Figure 2 shows the volume shrinkage rate and porosity as a result of the different sintering temperatures for the various amounts of TaC added to the Vanadis 4 specimens. As Fig. 2(a) shows, the volume shrinkage rate of the T10, T15 and T20 specimens had a similar trend, i.e., that when the sintering temperature reached 1250°C, all specimens had a relatively low volume shrinkage rate resulting from the restricted diffusion of the TaC particles. As the sintering temperature increased to 1300°C, the volume shrinkage rate (37.4%) of the T10 specimen showed a significant increase, as compared with the optimally sintered Vanadis 4 specimens (29.9%). Furthermore, when the sintering temperature was further increased to 1325°C, the volume shrinkage rate of all specimens was over 37%. It is reasonable to suggest that it was easier for a small amount of added TaC powders to be rearranged and so enter the interspaces of the Vanadis 4 particles during the sintering process. As a result, the high density of the sintering materials was acquired. As for the porosity level, as shown in Fig. 2(b), the porosity of the T10 and T15 specimens was less than 1% after sintering at 1300°C for 1 h (> 98% theoretical density), and especially that of the T10 specimen (porosity of 0.1%). Actually, an excess of TaC powders obstructed the diffusion of the liquid phase during the sintering process. In this case, the porosity of the T20 specimen decreased to 6.3% after vacuum sintering at 1300°C for 1 h as a result of an incomplete liquid phase sintering (LPS). Notably, the porosity level of all specimens decreased to less than 1% after vacuum sintering at 1325°C for 1 h. The near-full theoretical sintered densities of all sintered specimens were acquired.

Fig. 2.

Comparison of the volume shrinkage and apparent porosity of various mass% TaC added Vanadis 4 by the different sintering temperatures.
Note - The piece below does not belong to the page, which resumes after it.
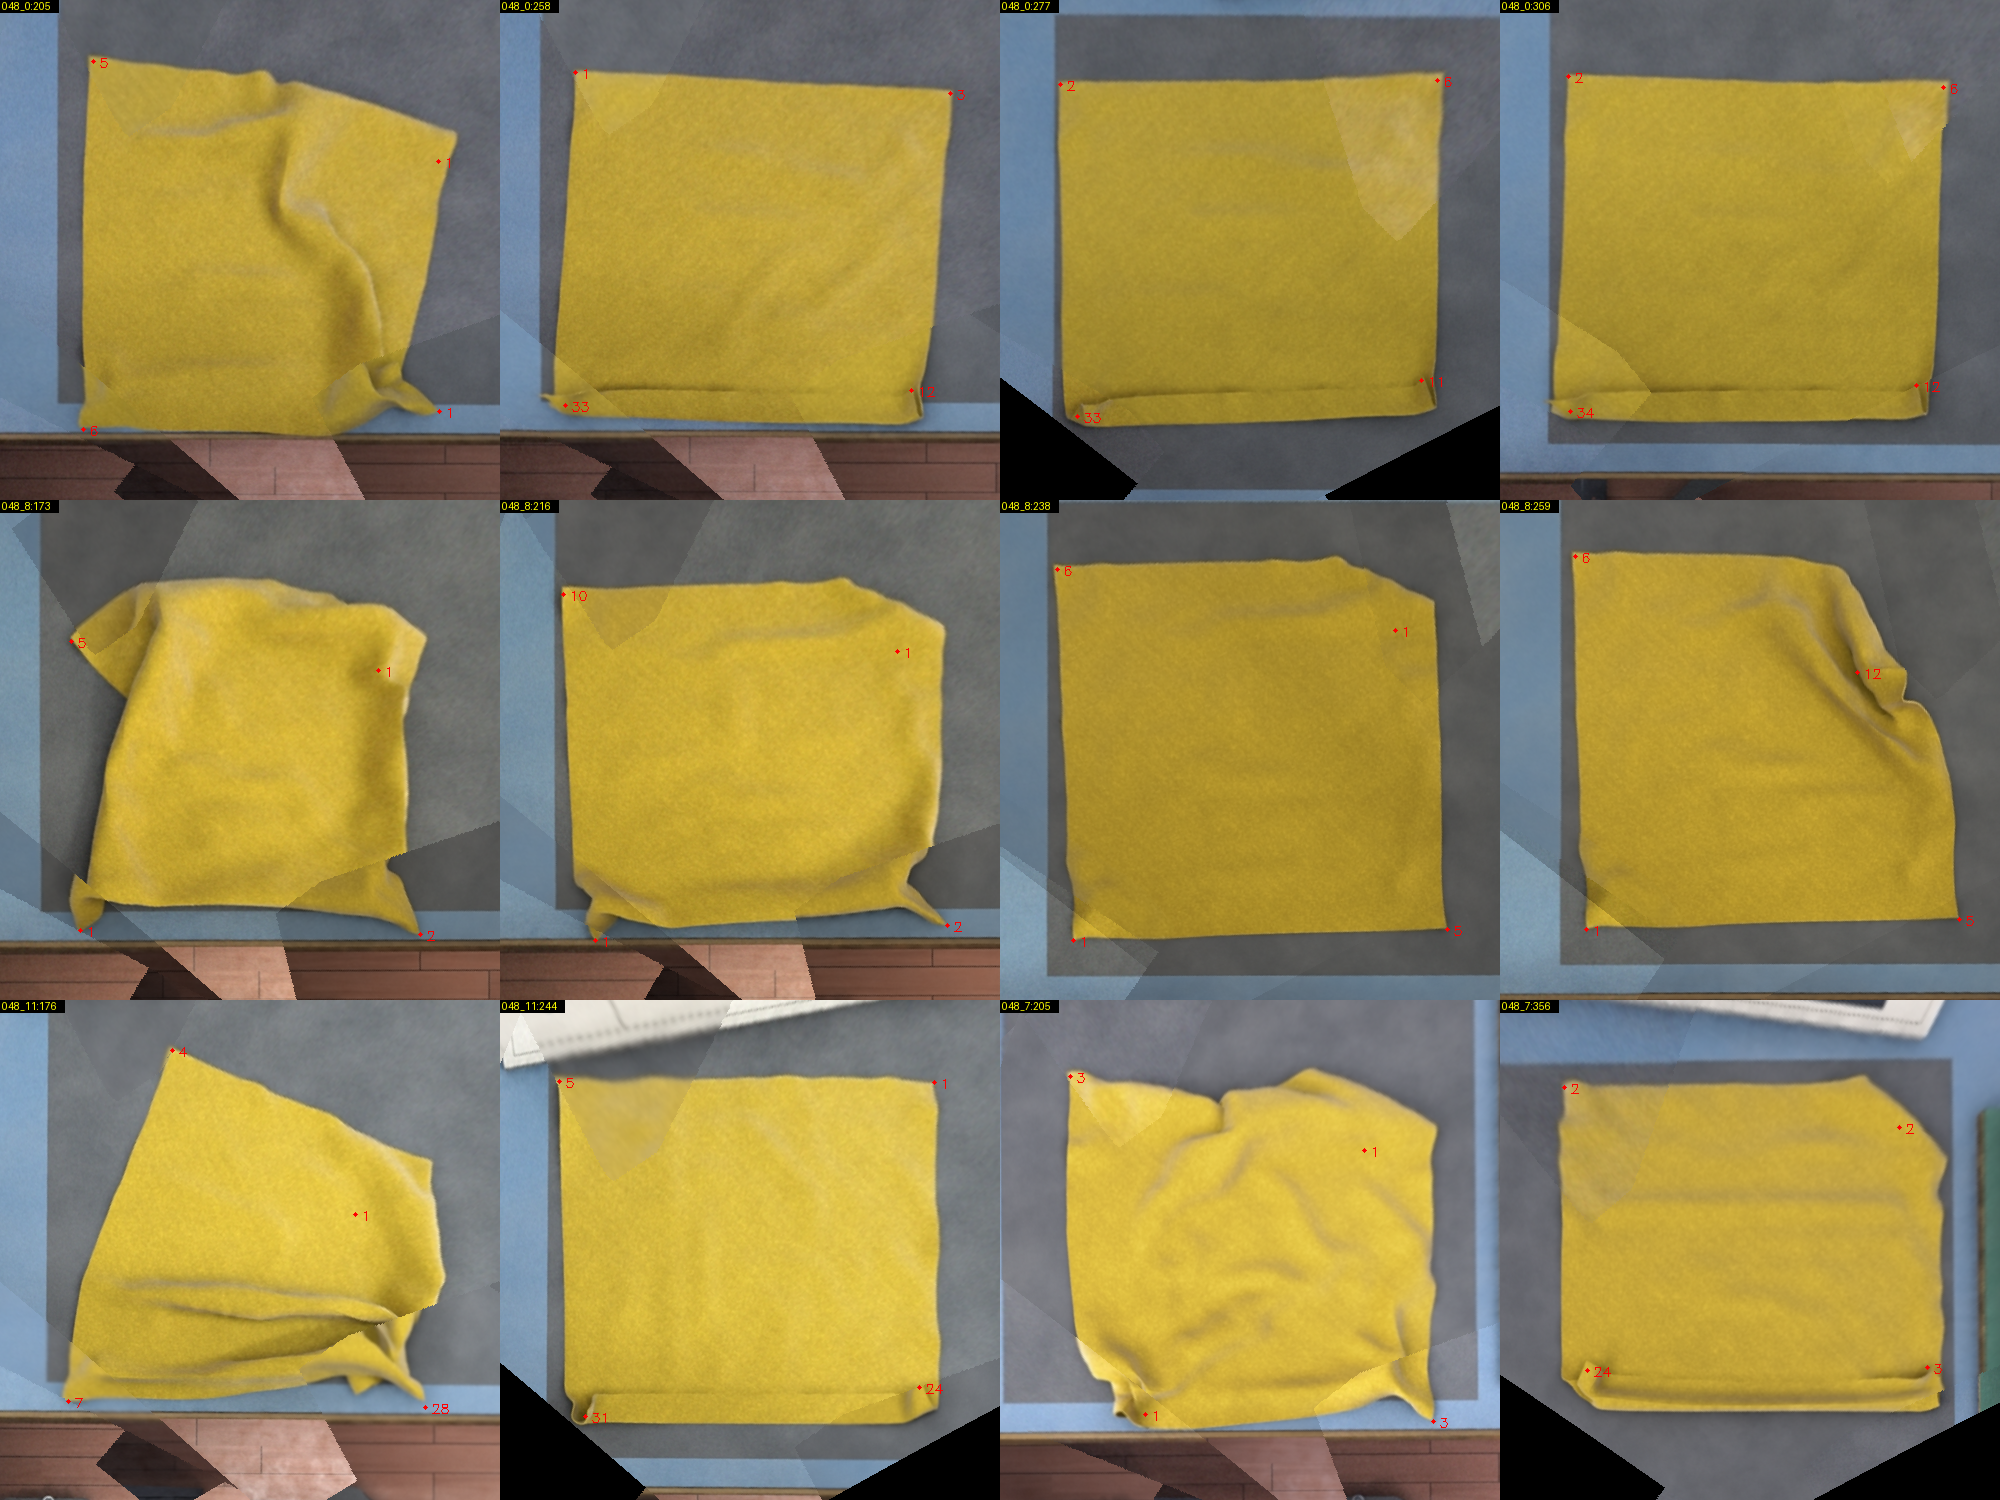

As the comparison of Figs. 2(a) and 2(b) shows, the specimens with higher amounts of TaC powders added required a higher temperature to provide sufficient sintering energy for a complete LPS. Clearly, the T10 specimen had a higher volume shrinkage rate than the T15 or T20 specimens after sintering at 1300°C. When the sintering temperature was raised to 1325°C, the volume shrinkage rate of all specimens rapidly increased to over 37%. However, the volume shrinkage rate of the T10 specimen showed only a slight variation as the sintering temperature increased to 1325°C. The results suggested that a sintering temperature of 1300°C corresponded to the LPS temperature for the T10 sintered specimen. As for the porosity, that of the T20 specimen was relatively high after sintering at 1300°C; however, it was decreased to 0.24% by the draining off the pores from the high-energy grain boundaries when the sintering temperature was raised to 1325°C. As a result, the near-full density of the Vanadis 4 composite materials was achieved.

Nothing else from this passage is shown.